2025/09/15 | Andrés Pérez M., Vittorio Peretti, Andrea Tellechea & Ignacio Martínez
Peru’s monthly GDP proxy expanded by 3.4% year-over-year (YoY) in July, exceeding both the Bloomberg market consensus and our call of 2.5% YoY. On a seasonally adjusted basis, activity rose by an upnbeat 0.9% month-over-month (MoM), offsetting the 0.2% decline in June. Since December 2024, monthly growth has averaged just 0.1%. If activity remains at July levels through year-end, annual GDP growth would reach approximately 2%.
Primary sectors were key pulls in July. Mining expanded by 2.5% MoM (seasonally adjusted), despite disruptions caused by informal miners blocking major copper transport routes, and Fishing increased by 5% MoM. Meanwhile, Agriculture rose by 0.1% MoM.
Secondary sectors posted a mixed performance. Manufacturing rebounded by 2.7% MoM, recovering from a 2.7% MoM decline in June. Electricity generation grew by 1%. In contrast, construction contracted by 0.6% MoM.
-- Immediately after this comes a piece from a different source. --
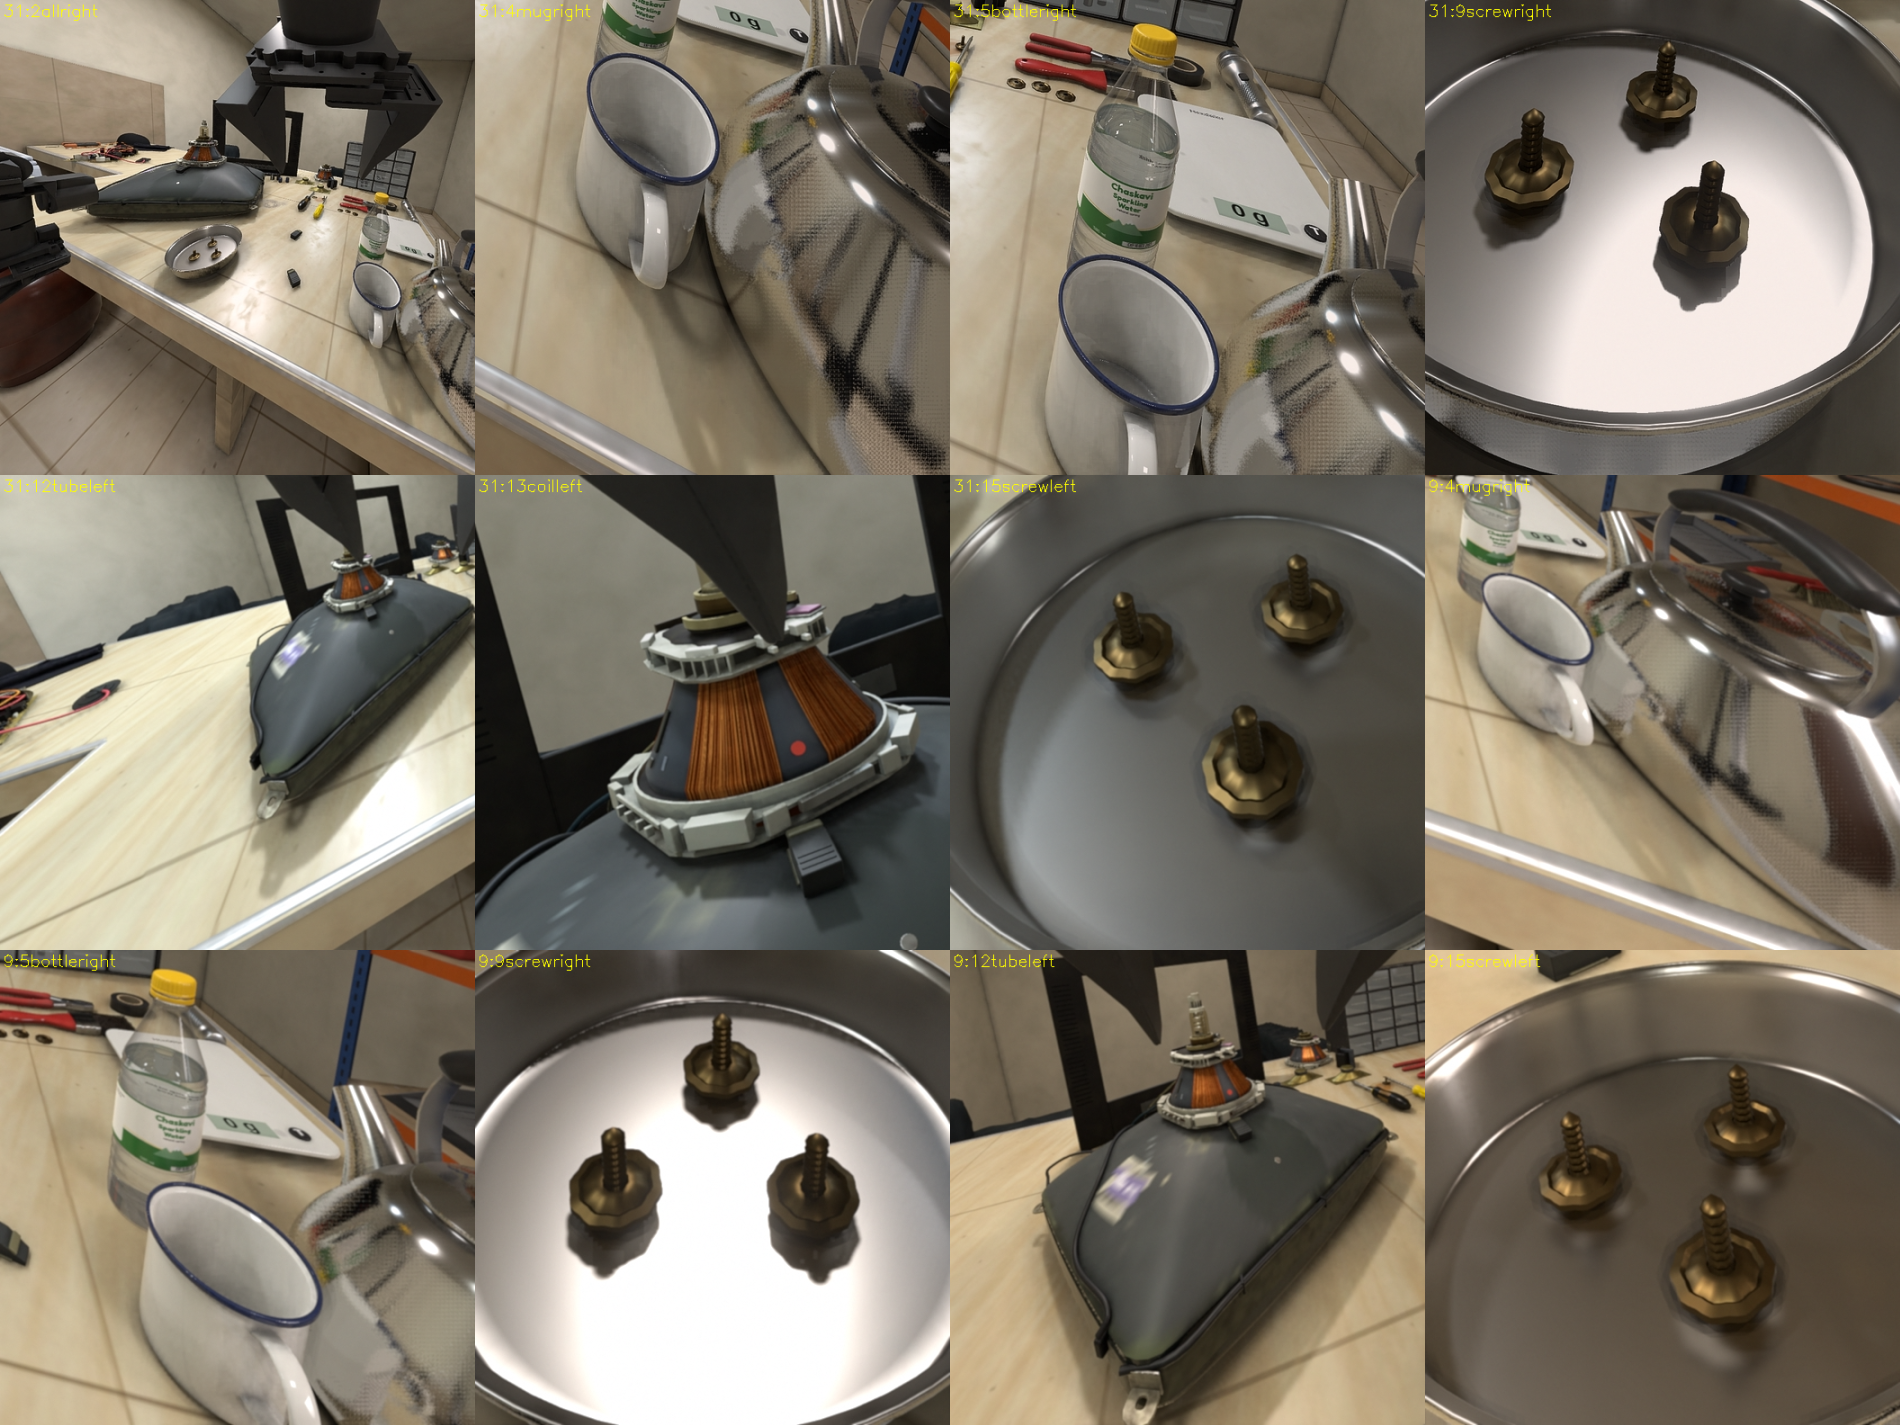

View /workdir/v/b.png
Tertiary sectors also contributed positively. Restaurants and hotels rose by 6% MoM, boosted by national holidays. Commerce grew by 0.4% MoM, and transport increased by 0.6% MoM.
Our take: We expect real GDP to grow by 2.9% YoY in 2025, mainly driven by a rebound in mining-related investment. We estimate the output gap to be broadly closed. For 2026, we forecast GDP growth of 2.7%, slightly below the estimated potential growth rate of 3%.